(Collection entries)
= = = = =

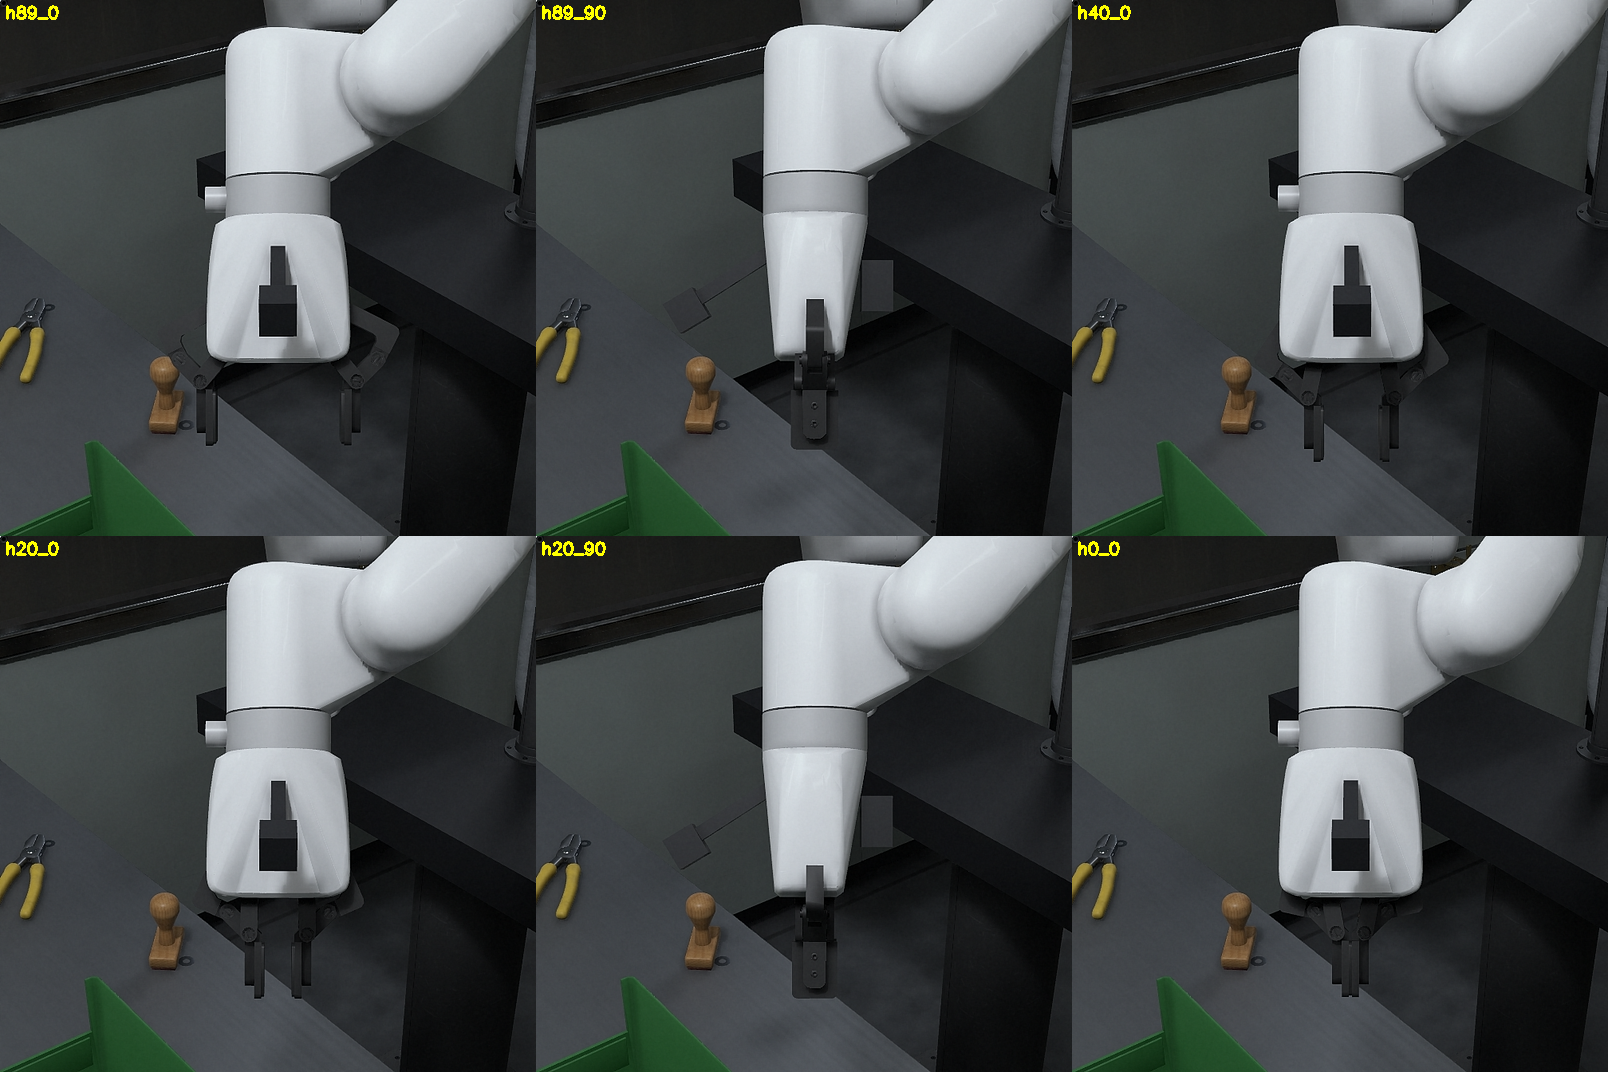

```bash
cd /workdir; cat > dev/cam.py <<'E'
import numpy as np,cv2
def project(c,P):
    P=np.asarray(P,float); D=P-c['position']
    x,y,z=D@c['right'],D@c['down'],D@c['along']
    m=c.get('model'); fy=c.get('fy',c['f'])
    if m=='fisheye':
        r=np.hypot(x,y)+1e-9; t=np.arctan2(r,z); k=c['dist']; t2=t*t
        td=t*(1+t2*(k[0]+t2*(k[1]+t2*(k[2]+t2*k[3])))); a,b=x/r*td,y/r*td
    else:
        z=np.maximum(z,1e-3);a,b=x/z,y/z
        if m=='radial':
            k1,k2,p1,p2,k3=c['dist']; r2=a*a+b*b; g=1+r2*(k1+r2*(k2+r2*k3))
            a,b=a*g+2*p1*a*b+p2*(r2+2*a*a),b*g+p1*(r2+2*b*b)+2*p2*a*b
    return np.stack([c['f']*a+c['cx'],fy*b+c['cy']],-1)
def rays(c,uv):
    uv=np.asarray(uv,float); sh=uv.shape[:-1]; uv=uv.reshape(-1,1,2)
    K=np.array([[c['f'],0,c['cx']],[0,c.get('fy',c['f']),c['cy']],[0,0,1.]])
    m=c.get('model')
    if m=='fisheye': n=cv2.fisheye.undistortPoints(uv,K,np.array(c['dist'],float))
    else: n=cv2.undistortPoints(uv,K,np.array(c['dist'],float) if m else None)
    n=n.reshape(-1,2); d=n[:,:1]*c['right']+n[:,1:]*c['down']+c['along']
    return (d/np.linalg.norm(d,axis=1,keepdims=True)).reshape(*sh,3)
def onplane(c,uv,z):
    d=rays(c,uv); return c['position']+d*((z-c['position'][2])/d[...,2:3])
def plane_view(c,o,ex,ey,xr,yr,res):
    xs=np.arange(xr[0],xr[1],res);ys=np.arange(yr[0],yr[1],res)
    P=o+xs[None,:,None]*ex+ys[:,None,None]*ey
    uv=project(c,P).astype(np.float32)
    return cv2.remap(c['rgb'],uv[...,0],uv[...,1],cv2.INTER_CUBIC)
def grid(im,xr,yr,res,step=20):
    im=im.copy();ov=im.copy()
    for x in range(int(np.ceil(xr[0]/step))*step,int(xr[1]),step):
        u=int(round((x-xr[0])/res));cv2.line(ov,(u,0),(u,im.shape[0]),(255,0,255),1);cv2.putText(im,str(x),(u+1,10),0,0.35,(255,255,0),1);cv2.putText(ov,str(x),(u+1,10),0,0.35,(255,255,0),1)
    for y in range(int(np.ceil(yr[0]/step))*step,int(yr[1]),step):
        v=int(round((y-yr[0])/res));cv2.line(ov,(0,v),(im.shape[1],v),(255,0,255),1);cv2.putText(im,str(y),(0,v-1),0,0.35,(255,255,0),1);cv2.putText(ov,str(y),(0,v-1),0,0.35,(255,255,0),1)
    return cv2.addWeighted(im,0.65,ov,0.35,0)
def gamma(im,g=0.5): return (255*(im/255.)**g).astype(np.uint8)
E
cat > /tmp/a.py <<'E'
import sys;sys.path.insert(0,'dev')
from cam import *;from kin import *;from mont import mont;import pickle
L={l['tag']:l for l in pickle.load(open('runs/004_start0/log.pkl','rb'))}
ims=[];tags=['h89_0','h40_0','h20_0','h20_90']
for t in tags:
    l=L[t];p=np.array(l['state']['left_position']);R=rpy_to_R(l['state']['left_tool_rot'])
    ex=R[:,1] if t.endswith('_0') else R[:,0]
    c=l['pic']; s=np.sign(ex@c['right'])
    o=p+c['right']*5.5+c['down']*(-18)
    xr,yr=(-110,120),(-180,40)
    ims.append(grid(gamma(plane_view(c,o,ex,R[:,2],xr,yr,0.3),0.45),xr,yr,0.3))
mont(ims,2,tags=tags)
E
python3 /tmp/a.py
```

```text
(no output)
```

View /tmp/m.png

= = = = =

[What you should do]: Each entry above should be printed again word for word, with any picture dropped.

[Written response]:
```bash
cd /workdir; cat > dev/cam.py <<'E'
import numpy as np,cv2
def project(c,P):
    P=np.asarray(P,float); D=P-c['position']
    x,y,z=D@c['right'],D@c['down'],D@c['along']
    m=c.get('model'); fy=c.get('fy',c['f'])
    if m=='fisheye':
        r=np.hypot(x,y)+1e-9; t=np.arctan2(r,z); k=c['dist']; t2=t*t
        td=t*(1+t2*(k[0]+t2*(k[1]+t2*(k[2]+t2*k[3])))); a,b=x/r*td,y/r*td
    else:
        z=np.maximum(z,1e-3);a,b=x/z,y/z
        if m=='radial':
            k1,k2,p1,p2,k3=c['dist']; r2=a*a+b*b; g=1+r2*(k1+r2*(k2+r2*k3))
            a,b=a*g+2*p1*a*b+p2*(r2+2*a*a),b*g+p1*(r2+2*b*b)+2*p2*a*b
    return np.stack([c['f']*a+c['cx'],fy*b+c['cy']],-1)
def rays(c,uv):
    uv=np.asarray(uv,float); sh=uv.shape[:-1]; uv=uv.reshape(-1,1,2)
    K=np.array([[c['f'],0,c['cx']],[0,c.get('fy',c['f']),c['cy']],[0,0,1.]])
    m=c.get('model')
    if m=='fisheye': n=cv2.fisheye.undistortPoints(uv,K,np.array(c['dist'],float))
    else: n=cv2.undistortPoints(uv,K,np.array(c['dist'],float) if m else None)
    n=n.reshape(-1,2); d=n[:,:1]*c['right']+n[:,1:]*c['down']+c['along']
    return (d/np.linalg.norm(d,axis=1,keepdims=True)).reshape(*sh,3)
def onplane(c,uv,z):
    d=rays(c,uv); return c['position']+d*((z-c['position'][2])/d[...,2:3])
def plane_view(c,o,ex,ey,xr,yr,res):
    xs=np.arange(xr[0],xr[1],res);ys=np.arange(yr[0],yr[1],res)
    P=o+xs[None,:,None]*ex+ys[:,None,None]*ey
    uv=project(c,P).astype(np.float32)
    return cv2.remap(c['rgb'],uv[...,0],uv[...,1],cv2.INTER_CUBIC)
def grid(im,xr,yr,res,step=20):
    im=im.copy();ov=im.copy()
    for x in range(int(np.ceil(xr[0]/step))*step,int(xr[1]),step):
        u=int(round((x-xr[0])/res));cv2.line(ov,(u,0),(u,im.shape[0]),(255,0,255),1);cv2.putText(im,str(x),(u+1,10),0,0.35,(255,255,0),1);cv2.putText(ov,str(x),(u+1,10),0,0.35,(255,255,0),1)
    for y in range(int(np.ceil(yr[0]/step))*step,int(yr[1]),step):
        v=int(round((y-yr[0])/res));cv2.line(ov,(0,v),(im.shape[1],v),(255,0,255),1);cv2.putText(im,str(y),(0,v-1),0,0.35,(255,255,0),1);cv2.putText(ov,str(y),(0,v-1),0,0.35,(255,255,0),1)
    return cv2.addWeighted(im,0.65,ov,0.35,0)
def gamma(im,g=0.5): return (255*(im/255.)**g).astype(np.uint8)
E
cat > /tmp/a.py <<'E'
import sys;sys.path.insert(0,'dev')
from cam import *;from kin import *;from mont import mont;import pickle
L={l['tag']:l for l in pickle.load(open('runs/004_start0/log.pkl','rb'))}
ims=[];tags=['h89_0','h40_0','h20_0','h20_90']
for t in tags:
    l=L[t];p=np.array(l['state']['left_position']);R=rpy_to_R(l['state']['left_tool_rot'])
    ex=R[:,1] if t.endswith('_0') else R[:,0]
    c=l['pic']; s=np.sign(ex@c['right'])
    o=p+c['right']*5.5+c['down']*(-18)
    xr,yr=(-110,120),(-180,40)
    ims.append(grid(gamma(plane_view(c,o,ex,R[:,2],xr,yr,0.3),0.45),xr,yr,0.3))
mont(ims,2,tags=tags)
E
python3 /tmp/a.py
```

```text
(no output)
```

View /tmp/m.png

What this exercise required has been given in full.